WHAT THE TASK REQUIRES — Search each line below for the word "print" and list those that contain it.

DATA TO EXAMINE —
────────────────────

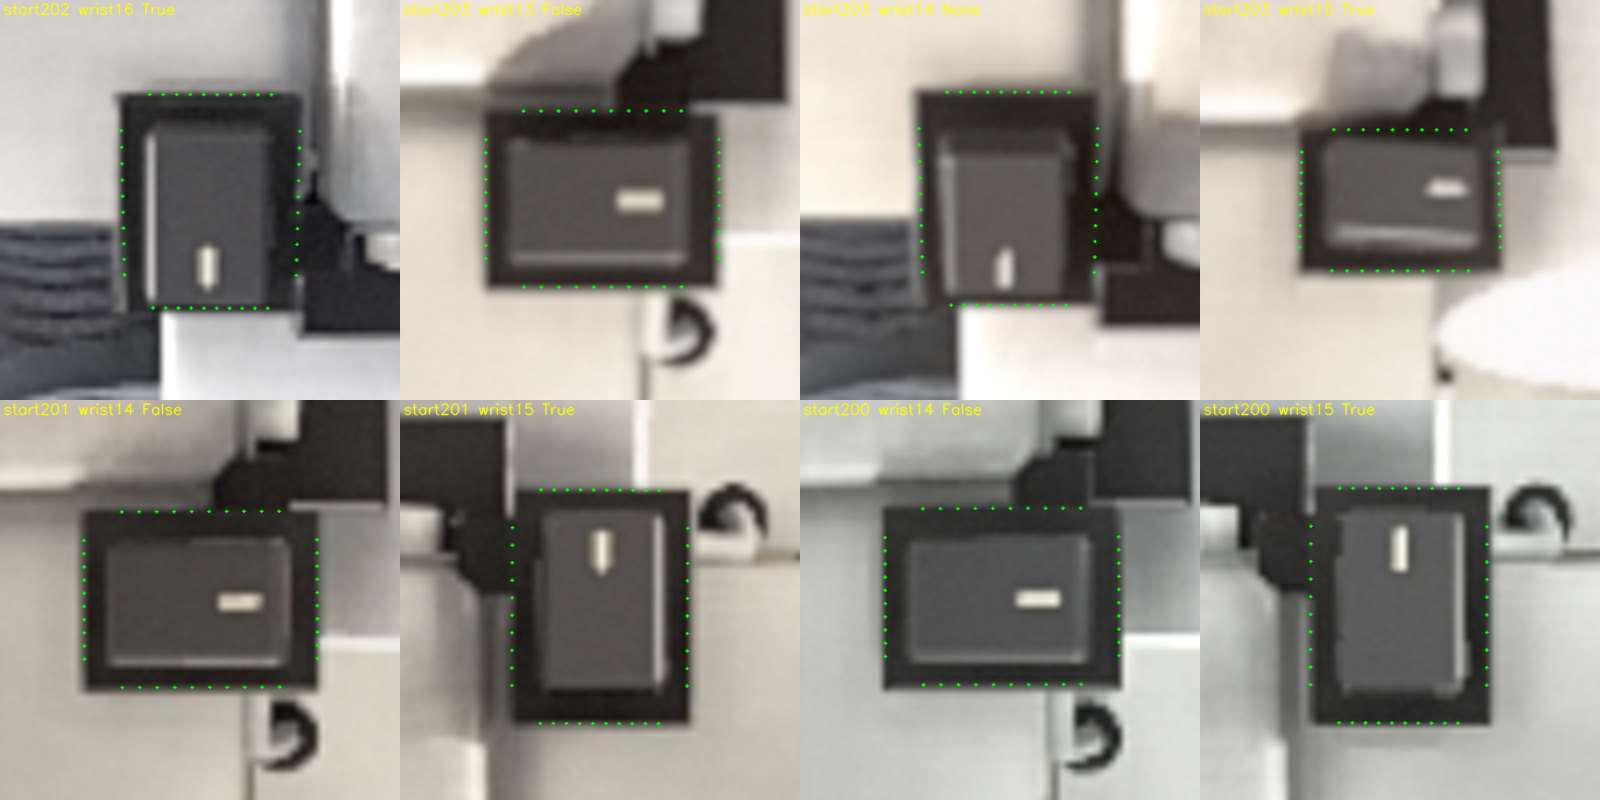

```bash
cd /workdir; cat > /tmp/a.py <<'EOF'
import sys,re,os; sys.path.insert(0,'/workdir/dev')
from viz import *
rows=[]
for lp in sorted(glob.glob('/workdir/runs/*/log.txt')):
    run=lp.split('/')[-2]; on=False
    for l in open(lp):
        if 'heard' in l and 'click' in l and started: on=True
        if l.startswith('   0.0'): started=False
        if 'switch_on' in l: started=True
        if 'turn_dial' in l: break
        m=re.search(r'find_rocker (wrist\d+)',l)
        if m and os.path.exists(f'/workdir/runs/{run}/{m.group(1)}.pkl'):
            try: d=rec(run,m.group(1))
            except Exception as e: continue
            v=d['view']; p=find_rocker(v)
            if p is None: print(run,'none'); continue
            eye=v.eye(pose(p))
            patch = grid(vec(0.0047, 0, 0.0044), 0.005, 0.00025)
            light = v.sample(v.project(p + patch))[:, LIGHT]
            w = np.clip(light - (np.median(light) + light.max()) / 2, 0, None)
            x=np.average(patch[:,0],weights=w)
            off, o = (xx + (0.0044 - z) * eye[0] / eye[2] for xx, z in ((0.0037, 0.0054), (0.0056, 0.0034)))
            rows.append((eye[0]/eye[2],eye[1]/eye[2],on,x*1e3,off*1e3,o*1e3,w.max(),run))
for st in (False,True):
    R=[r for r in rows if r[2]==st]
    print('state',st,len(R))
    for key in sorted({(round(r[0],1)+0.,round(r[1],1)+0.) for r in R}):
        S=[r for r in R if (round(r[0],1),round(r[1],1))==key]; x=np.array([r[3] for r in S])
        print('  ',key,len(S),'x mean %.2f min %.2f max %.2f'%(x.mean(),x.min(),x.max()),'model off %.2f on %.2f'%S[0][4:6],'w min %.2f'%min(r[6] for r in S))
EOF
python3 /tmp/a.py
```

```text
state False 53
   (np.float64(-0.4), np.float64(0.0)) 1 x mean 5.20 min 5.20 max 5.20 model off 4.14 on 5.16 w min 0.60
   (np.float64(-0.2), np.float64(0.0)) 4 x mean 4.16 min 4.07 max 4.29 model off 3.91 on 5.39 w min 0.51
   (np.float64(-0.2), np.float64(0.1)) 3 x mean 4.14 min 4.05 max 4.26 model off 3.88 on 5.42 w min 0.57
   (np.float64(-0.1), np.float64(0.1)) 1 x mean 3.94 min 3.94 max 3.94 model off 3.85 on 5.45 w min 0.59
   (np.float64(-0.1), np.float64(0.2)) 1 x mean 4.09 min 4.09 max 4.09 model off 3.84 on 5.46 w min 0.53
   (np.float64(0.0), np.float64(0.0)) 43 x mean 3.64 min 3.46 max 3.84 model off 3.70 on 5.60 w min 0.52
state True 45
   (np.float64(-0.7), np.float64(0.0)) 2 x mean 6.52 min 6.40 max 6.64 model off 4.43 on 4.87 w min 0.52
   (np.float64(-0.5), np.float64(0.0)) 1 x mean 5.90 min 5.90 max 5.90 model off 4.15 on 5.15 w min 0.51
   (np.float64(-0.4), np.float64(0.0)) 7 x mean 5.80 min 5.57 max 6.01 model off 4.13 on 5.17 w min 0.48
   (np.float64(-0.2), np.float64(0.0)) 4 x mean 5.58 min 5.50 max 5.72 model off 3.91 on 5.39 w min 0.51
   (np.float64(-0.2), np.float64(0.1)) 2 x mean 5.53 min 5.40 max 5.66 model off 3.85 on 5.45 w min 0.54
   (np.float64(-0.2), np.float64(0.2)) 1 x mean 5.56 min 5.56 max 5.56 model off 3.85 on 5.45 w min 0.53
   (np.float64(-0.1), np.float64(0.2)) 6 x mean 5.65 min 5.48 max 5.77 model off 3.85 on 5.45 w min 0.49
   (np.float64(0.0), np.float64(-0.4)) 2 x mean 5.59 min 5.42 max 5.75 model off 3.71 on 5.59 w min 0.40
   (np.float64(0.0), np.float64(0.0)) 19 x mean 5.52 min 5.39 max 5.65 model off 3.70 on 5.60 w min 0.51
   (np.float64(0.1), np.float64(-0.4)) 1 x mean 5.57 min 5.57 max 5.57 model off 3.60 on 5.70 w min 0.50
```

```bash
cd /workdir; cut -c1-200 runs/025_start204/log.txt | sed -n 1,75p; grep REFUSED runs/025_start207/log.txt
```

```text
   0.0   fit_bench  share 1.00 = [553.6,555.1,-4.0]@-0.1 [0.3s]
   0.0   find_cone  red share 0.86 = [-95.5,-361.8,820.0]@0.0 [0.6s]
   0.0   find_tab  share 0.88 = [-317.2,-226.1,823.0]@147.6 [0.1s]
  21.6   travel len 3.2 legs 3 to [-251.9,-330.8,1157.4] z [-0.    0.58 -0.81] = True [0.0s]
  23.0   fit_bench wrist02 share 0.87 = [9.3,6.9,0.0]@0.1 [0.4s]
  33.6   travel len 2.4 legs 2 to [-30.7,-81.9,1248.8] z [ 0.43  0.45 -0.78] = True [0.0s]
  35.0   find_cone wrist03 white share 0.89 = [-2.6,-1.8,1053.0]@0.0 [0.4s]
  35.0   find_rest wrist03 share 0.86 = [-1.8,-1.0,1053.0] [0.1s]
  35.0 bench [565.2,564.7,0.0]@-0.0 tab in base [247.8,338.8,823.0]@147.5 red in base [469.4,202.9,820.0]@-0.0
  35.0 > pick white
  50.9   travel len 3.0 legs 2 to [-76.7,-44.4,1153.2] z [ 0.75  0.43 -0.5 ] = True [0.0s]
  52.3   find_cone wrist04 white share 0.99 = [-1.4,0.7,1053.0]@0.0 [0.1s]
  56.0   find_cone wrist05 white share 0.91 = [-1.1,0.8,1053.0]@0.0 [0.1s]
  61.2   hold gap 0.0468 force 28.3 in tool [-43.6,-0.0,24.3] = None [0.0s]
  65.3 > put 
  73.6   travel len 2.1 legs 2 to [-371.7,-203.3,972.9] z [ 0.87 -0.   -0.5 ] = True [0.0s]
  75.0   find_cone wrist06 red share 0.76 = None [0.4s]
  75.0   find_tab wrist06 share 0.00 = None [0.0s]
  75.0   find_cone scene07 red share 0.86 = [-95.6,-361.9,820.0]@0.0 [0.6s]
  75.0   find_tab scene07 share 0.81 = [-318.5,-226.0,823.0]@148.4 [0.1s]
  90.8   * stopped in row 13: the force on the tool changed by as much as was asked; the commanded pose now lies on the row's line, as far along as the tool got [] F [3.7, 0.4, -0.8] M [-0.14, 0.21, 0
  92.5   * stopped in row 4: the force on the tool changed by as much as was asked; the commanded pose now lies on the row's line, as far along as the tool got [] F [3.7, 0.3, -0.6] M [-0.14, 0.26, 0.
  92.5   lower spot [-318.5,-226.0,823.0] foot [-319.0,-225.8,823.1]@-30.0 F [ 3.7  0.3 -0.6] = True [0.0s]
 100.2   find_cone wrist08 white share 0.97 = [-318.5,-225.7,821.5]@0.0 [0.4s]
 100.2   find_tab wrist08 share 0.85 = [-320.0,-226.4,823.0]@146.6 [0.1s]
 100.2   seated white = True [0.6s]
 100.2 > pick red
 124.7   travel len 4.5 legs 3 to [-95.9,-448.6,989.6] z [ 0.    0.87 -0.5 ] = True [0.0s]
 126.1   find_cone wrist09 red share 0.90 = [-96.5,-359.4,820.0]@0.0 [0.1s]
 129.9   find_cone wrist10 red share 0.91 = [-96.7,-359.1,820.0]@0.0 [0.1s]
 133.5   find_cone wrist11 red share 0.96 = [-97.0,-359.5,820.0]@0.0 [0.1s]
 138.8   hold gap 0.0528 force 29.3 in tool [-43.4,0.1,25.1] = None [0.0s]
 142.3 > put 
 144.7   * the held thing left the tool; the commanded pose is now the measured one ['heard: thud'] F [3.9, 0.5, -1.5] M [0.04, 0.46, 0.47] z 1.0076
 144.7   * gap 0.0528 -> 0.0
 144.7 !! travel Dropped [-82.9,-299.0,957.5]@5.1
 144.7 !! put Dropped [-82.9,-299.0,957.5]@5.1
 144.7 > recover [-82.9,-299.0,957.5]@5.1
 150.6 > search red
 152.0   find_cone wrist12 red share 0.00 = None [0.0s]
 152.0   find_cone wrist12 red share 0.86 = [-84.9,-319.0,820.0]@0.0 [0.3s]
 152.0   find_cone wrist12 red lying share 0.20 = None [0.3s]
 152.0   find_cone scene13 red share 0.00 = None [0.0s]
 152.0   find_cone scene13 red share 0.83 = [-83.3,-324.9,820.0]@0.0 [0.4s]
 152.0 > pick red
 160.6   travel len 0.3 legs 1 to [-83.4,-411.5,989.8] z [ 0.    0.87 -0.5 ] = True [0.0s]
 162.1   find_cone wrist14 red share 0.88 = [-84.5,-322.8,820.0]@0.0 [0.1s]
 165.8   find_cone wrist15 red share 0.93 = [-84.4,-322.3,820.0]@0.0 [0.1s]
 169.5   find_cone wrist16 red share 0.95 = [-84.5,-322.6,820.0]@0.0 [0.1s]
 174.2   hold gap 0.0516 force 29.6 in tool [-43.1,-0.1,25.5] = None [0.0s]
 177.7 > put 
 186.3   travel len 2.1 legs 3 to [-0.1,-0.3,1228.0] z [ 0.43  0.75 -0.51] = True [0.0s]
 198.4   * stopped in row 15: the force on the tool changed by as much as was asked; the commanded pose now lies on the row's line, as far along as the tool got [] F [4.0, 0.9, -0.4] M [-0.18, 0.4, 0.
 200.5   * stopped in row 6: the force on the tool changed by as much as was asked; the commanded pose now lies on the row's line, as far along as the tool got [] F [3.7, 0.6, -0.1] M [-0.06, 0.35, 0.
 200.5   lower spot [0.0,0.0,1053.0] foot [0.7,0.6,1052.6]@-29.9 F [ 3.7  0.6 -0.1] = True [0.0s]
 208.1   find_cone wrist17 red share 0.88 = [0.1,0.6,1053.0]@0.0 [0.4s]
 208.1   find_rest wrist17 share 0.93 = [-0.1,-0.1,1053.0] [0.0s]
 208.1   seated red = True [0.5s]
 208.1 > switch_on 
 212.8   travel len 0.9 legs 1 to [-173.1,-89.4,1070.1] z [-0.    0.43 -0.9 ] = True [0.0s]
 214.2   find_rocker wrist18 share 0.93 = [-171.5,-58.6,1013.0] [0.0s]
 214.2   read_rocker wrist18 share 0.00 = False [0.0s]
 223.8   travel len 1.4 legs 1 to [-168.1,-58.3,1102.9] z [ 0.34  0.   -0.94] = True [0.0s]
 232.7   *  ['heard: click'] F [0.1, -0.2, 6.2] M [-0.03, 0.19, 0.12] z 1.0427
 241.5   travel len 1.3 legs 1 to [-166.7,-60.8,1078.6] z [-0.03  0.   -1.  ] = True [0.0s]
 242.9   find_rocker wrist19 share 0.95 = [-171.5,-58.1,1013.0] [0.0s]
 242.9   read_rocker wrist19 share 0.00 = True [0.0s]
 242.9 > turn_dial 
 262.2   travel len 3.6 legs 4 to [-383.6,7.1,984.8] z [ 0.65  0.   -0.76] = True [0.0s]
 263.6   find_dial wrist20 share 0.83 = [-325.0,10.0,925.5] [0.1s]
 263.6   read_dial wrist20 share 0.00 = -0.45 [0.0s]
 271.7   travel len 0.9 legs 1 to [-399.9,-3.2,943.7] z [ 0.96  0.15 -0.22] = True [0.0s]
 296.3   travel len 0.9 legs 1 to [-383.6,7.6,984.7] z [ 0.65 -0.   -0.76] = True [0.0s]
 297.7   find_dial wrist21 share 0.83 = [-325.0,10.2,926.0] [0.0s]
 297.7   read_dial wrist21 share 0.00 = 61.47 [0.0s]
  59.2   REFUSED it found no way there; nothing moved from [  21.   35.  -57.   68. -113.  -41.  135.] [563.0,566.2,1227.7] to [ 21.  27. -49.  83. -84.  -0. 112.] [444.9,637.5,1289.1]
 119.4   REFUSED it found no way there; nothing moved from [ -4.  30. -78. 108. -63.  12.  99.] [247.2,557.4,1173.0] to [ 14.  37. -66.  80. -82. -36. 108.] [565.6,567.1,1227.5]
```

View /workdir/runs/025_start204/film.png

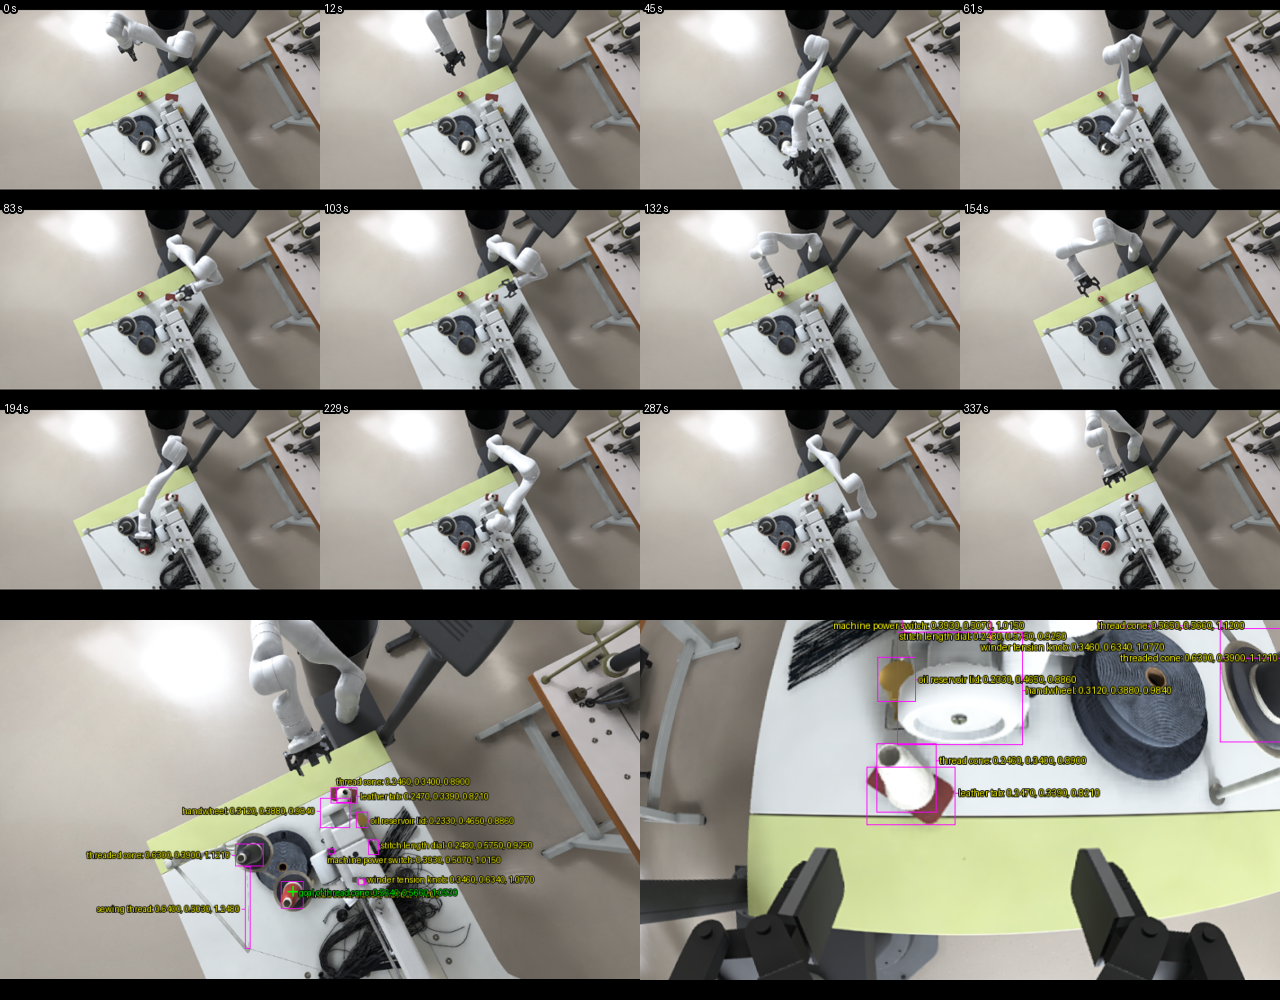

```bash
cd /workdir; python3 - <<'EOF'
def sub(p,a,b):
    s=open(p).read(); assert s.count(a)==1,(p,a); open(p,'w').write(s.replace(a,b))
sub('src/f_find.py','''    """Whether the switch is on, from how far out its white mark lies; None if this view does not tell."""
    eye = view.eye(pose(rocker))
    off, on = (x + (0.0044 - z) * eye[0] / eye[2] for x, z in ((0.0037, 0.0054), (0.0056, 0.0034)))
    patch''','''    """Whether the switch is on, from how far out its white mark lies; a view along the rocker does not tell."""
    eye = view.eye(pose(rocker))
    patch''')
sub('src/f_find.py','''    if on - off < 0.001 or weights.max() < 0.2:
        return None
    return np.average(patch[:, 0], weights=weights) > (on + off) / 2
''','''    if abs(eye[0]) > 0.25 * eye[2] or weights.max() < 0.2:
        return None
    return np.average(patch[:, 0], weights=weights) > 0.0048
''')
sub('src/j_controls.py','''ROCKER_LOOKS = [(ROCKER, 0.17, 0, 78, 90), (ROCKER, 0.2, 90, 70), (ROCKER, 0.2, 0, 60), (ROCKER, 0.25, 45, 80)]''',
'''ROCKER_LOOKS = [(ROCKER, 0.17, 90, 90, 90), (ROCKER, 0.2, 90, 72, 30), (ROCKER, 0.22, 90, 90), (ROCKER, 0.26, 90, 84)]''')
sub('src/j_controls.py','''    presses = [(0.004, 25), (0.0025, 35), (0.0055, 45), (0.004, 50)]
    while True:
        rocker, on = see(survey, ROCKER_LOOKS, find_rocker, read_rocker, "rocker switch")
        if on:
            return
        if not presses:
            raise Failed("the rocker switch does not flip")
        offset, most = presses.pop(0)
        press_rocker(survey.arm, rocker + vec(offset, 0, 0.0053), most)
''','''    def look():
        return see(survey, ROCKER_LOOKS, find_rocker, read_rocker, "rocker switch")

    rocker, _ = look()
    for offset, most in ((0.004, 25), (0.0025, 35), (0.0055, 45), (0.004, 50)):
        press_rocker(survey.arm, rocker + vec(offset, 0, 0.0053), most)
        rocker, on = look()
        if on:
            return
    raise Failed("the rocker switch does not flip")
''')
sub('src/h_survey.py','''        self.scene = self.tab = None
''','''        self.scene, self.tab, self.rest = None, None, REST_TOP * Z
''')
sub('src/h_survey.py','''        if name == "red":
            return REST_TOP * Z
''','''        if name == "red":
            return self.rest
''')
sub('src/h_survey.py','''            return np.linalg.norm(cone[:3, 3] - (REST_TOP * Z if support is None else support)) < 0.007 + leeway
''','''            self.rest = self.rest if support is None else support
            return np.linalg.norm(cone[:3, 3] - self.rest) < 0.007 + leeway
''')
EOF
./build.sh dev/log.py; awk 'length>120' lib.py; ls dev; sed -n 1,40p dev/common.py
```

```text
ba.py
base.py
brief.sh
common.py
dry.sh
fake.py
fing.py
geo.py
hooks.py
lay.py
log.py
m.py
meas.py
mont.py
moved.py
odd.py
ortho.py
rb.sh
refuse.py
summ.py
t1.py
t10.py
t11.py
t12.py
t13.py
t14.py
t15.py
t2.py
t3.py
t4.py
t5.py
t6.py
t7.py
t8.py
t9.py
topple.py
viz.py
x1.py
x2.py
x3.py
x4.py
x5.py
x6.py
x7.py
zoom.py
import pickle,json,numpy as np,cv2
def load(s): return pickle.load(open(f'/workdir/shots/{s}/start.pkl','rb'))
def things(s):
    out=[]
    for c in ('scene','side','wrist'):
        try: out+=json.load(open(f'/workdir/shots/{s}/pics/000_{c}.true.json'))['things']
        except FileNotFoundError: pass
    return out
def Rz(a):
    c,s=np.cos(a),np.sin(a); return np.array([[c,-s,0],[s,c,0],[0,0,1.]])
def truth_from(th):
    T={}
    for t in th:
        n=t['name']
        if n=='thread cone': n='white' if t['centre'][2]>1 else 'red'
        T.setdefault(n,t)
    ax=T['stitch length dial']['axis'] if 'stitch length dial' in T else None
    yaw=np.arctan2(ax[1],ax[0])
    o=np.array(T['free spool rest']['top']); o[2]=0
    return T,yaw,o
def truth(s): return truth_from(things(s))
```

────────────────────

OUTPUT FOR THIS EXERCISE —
            if p is None: print(run,'none'); continue
    print('state',st,len(R))
        print('  ',key,len(S),'x mean %.2f min %.2f max %.2f'%(x.mean(),x.min(),x.max()),'model off %.2f on %.2f'%S[0][4:6],'w min %.2f'%min(r[6] for r in S))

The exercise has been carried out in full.